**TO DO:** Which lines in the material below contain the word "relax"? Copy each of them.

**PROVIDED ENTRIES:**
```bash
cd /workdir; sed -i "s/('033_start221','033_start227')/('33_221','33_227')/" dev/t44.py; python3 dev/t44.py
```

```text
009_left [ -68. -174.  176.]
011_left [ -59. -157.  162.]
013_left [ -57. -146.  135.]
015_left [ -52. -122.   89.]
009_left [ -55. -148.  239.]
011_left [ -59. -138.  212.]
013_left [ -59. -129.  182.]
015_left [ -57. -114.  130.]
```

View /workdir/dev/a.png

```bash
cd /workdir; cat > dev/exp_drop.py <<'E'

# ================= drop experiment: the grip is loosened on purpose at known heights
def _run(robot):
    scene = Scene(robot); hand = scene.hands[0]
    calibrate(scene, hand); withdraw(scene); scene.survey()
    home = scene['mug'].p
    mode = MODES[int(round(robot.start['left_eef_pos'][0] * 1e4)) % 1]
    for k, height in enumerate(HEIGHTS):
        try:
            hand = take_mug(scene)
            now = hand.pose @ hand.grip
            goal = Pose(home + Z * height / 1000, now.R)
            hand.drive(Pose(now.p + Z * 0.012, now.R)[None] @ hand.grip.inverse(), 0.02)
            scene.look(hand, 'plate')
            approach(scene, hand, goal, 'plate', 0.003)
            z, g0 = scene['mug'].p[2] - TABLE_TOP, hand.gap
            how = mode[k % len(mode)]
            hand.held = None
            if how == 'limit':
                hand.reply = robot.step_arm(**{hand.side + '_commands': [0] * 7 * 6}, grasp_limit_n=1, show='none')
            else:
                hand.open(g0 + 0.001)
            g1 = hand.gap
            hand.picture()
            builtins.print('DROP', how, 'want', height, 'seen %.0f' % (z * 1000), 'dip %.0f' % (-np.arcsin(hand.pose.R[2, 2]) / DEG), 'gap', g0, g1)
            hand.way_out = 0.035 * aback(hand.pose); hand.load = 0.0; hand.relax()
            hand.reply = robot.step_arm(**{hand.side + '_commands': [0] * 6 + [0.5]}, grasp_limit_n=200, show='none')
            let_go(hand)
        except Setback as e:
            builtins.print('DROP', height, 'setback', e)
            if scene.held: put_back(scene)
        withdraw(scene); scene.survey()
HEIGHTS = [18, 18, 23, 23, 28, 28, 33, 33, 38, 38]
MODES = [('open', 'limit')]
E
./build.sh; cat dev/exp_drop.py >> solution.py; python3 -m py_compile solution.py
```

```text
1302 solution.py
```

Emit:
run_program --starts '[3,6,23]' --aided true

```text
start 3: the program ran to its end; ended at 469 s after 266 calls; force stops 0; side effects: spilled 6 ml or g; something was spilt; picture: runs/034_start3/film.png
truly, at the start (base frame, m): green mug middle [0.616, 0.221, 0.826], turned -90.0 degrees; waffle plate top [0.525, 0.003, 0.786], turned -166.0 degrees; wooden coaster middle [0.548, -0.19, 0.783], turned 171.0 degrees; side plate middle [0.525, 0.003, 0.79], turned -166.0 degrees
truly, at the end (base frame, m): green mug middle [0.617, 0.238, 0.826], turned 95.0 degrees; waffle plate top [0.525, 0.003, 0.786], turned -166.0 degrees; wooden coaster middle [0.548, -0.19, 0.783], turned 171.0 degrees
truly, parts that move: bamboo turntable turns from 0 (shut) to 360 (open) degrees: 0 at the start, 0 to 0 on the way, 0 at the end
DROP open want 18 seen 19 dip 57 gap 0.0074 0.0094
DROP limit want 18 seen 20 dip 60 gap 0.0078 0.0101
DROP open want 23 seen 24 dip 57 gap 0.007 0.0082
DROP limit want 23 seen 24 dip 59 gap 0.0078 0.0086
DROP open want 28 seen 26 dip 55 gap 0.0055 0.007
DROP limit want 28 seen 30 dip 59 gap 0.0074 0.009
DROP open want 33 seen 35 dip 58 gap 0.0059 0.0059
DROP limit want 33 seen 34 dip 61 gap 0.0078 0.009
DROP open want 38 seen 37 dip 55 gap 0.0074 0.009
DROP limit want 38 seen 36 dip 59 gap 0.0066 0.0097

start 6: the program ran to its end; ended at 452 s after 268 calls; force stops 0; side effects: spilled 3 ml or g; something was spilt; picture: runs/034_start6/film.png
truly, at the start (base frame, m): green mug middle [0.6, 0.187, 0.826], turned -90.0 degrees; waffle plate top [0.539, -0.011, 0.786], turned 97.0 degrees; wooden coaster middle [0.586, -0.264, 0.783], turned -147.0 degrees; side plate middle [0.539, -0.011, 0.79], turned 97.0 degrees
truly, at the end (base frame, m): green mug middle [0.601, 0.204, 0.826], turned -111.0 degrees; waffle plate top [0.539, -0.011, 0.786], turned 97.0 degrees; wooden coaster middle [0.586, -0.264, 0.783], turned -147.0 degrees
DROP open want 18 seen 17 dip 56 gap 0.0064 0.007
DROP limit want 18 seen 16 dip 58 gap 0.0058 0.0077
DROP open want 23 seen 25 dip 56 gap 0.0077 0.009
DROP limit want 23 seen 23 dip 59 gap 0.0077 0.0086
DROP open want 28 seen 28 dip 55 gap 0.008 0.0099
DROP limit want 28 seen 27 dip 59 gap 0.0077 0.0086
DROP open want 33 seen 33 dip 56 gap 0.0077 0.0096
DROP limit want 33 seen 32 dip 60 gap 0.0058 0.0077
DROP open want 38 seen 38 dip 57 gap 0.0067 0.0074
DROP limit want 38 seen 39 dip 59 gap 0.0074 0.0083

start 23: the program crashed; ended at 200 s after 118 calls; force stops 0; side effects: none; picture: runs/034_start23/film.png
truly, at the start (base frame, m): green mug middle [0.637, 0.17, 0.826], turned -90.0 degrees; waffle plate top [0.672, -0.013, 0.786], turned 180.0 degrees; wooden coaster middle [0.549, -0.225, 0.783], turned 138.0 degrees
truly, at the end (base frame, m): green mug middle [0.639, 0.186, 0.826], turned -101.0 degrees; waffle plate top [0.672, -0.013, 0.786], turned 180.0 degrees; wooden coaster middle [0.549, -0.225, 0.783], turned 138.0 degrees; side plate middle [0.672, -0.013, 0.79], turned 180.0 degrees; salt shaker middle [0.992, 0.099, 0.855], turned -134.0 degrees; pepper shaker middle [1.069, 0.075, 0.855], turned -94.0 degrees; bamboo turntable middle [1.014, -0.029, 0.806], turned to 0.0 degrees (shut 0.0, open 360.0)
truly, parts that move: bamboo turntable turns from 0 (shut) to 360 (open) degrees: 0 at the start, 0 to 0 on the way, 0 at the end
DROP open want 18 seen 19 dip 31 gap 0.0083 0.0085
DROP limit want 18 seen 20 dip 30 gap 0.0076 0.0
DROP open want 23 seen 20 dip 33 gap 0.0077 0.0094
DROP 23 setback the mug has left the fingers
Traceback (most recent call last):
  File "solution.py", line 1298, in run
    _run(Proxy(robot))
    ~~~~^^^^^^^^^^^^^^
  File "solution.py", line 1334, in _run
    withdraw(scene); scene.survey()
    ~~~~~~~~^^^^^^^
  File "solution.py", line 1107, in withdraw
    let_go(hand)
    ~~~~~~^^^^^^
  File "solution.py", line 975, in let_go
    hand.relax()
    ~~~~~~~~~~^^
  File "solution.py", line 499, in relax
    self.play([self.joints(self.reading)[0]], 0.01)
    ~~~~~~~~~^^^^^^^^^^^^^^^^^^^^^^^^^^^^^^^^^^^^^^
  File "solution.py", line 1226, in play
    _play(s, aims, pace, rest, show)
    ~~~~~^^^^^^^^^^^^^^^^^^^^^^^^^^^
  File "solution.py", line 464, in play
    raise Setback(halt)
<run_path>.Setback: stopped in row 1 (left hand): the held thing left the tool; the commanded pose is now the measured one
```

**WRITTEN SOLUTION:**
            hand.way_out = 0.035 * aback(hand.pose); hand.load = 0.0; hand.relax()
    hand.relax()
  File "solution.py", line 499, in relax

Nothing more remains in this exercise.